Chapter 2

Sariah had just hung up the phone when Adelaide’s soft voice drifted from behind her. She spun around nervous, and found Adelaide standing by the kitchenette.

Adelaide was poised, elegant—even just standing there, her presence sent a jolt of intimidation straight through Sariah.

"Ms. Patterson… d-do you need something?" Sariah stammered.

"I just remembered I forgot a few travel necessities. Could you pick them up for me?" Adelaide handed her a handwritten list. Her script was just as neat and polished as she was.

Sariah froze when her eyes landed on one word: condoms. It felt like a knife twisted right through her chest.

"Keep this quiet, won't you?" Adelaide whispered, throwing her a soft, secret little wink.

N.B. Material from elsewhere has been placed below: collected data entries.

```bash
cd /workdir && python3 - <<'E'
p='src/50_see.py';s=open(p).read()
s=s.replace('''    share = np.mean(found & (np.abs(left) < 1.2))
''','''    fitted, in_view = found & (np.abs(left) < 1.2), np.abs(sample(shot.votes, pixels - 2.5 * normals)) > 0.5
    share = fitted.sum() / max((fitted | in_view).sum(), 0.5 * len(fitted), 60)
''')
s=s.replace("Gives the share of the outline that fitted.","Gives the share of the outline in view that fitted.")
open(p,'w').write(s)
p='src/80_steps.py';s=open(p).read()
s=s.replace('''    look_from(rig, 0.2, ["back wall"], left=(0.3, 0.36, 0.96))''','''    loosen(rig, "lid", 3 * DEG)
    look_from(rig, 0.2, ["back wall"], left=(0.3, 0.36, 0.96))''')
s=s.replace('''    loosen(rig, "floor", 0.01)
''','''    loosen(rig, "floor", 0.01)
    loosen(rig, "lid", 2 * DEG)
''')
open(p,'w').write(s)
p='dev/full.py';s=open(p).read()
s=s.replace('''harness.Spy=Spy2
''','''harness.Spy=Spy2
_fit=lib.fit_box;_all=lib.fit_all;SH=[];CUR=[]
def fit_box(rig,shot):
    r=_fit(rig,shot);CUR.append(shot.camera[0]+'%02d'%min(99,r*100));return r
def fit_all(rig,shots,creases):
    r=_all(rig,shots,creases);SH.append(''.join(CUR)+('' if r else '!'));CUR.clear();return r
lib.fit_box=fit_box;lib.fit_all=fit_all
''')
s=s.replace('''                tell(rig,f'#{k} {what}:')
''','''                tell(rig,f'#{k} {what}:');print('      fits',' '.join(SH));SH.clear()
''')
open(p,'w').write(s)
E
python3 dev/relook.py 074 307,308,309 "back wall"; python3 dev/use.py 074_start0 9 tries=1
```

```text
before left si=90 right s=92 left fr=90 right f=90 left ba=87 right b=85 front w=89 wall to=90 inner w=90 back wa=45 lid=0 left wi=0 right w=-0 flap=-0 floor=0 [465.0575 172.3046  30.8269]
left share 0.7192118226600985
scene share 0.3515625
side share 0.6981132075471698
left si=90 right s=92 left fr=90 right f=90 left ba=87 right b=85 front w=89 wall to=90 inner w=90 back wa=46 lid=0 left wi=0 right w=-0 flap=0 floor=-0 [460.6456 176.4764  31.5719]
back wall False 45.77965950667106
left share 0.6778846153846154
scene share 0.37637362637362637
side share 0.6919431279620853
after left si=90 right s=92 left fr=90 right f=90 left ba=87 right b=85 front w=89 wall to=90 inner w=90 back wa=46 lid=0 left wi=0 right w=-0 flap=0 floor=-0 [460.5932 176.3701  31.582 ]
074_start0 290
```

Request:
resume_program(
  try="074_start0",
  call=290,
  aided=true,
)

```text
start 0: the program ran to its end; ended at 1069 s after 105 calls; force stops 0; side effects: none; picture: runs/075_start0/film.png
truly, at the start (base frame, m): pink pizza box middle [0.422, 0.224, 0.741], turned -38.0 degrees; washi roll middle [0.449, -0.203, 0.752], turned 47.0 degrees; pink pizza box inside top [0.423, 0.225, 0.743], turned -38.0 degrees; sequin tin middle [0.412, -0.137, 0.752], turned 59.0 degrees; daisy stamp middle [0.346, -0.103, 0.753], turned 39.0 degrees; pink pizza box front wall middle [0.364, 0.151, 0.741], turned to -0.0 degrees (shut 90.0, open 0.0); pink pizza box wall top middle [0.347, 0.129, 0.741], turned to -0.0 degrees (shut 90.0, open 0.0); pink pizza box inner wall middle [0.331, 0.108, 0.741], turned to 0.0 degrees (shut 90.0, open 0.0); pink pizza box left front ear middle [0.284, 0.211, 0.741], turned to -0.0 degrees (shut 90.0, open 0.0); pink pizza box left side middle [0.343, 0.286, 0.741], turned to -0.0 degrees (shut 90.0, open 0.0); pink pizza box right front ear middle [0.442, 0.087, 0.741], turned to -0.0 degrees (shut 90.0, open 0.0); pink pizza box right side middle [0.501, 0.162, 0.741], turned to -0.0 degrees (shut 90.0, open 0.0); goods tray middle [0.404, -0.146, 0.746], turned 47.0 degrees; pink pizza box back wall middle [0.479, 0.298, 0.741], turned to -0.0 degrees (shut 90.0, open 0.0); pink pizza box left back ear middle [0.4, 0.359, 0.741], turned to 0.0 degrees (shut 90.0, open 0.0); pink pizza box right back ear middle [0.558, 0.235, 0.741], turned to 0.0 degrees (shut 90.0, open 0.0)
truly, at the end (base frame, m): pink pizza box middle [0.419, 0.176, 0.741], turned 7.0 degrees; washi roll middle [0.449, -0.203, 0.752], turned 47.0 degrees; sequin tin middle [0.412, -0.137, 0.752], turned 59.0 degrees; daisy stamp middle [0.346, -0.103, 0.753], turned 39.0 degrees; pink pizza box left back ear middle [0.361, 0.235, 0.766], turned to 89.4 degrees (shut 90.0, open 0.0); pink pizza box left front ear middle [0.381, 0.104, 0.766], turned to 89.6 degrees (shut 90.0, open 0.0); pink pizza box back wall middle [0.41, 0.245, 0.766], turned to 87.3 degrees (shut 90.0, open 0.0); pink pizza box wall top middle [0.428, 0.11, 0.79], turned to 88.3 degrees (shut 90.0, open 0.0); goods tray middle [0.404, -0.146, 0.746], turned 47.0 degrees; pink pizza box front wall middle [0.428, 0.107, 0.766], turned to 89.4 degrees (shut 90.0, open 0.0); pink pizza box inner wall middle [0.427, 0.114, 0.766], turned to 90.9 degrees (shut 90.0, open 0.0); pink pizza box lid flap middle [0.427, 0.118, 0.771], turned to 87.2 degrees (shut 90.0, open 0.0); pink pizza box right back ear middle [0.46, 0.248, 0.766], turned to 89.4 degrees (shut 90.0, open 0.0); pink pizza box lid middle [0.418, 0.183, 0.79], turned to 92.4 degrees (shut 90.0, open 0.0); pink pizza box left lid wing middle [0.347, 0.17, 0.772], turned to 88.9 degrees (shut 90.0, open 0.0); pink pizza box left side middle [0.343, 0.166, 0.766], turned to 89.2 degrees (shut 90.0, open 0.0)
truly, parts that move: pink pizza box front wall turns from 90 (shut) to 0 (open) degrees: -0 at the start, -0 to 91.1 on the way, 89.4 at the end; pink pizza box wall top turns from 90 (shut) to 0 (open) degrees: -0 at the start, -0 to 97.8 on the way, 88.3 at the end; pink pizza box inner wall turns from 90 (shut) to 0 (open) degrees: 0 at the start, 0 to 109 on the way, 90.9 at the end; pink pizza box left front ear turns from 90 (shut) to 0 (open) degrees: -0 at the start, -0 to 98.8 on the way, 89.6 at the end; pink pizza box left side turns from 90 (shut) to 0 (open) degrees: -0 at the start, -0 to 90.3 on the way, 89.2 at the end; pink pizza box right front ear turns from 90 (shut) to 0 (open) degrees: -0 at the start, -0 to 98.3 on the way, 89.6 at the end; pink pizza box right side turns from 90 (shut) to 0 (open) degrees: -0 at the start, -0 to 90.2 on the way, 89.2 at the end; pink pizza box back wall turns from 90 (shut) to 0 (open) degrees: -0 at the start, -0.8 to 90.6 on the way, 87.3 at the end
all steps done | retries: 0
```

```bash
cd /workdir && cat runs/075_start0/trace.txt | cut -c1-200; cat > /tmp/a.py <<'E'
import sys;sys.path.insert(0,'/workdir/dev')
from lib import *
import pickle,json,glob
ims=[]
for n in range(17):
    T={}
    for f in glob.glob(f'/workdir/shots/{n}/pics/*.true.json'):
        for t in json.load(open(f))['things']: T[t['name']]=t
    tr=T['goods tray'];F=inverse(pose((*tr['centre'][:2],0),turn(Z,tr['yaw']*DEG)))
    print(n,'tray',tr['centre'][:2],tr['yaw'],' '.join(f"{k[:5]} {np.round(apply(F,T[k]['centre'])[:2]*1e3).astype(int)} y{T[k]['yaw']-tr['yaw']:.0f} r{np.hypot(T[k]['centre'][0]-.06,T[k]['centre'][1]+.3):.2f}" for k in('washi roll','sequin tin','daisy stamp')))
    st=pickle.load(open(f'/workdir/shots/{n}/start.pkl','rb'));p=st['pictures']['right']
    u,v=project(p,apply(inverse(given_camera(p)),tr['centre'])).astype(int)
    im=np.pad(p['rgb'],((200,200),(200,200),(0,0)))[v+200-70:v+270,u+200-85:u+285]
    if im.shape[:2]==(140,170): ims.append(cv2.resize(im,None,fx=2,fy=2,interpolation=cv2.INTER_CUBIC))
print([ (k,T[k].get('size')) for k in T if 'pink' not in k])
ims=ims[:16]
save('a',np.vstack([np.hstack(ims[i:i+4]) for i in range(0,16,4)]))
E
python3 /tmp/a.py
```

Sariah nodded awkwardly and hurried out of the kitchenette, desperate to get away. Her mind wandered back to the first time she’d been with Emory.

She’d just turned nineteen. It was her birthday, and he’d showed up with flowers and a spiced honey cake. She’d grown up an orphan—she’d never had a birthday cake of her own before. That little cake, that stupid bouquet, was all it took to sweep her off her feet. She’d been ready to give him everything.

She laughed bitterly at how stupid she’d been. People always say that if you don’t raise a girl with nice things, she’ll fall for any little trash that comes her way. Four years with Emory, and she’d never once had to buy condoms. He hated using them. Always insisted she just take the pill.

But for Adelaide? He was thoughtful enough to care about her convenience, of course. Wouldn’t dream of making her go through the hassle of pills every day.

The whole drive to the airport, Sariah didn’t say a word. "We’re running late. Speed it up," Emory said, finally picking up on how quiet she was.

"Yes, Mr. Kelly," Sariah answered, and turned left on the green light. Just after the car in front cleared the intersection, a little boy suddenly bolted out into the road, running straight through his red light. Sariah jerked the wheel hard to miss him, and slammed straight into the median.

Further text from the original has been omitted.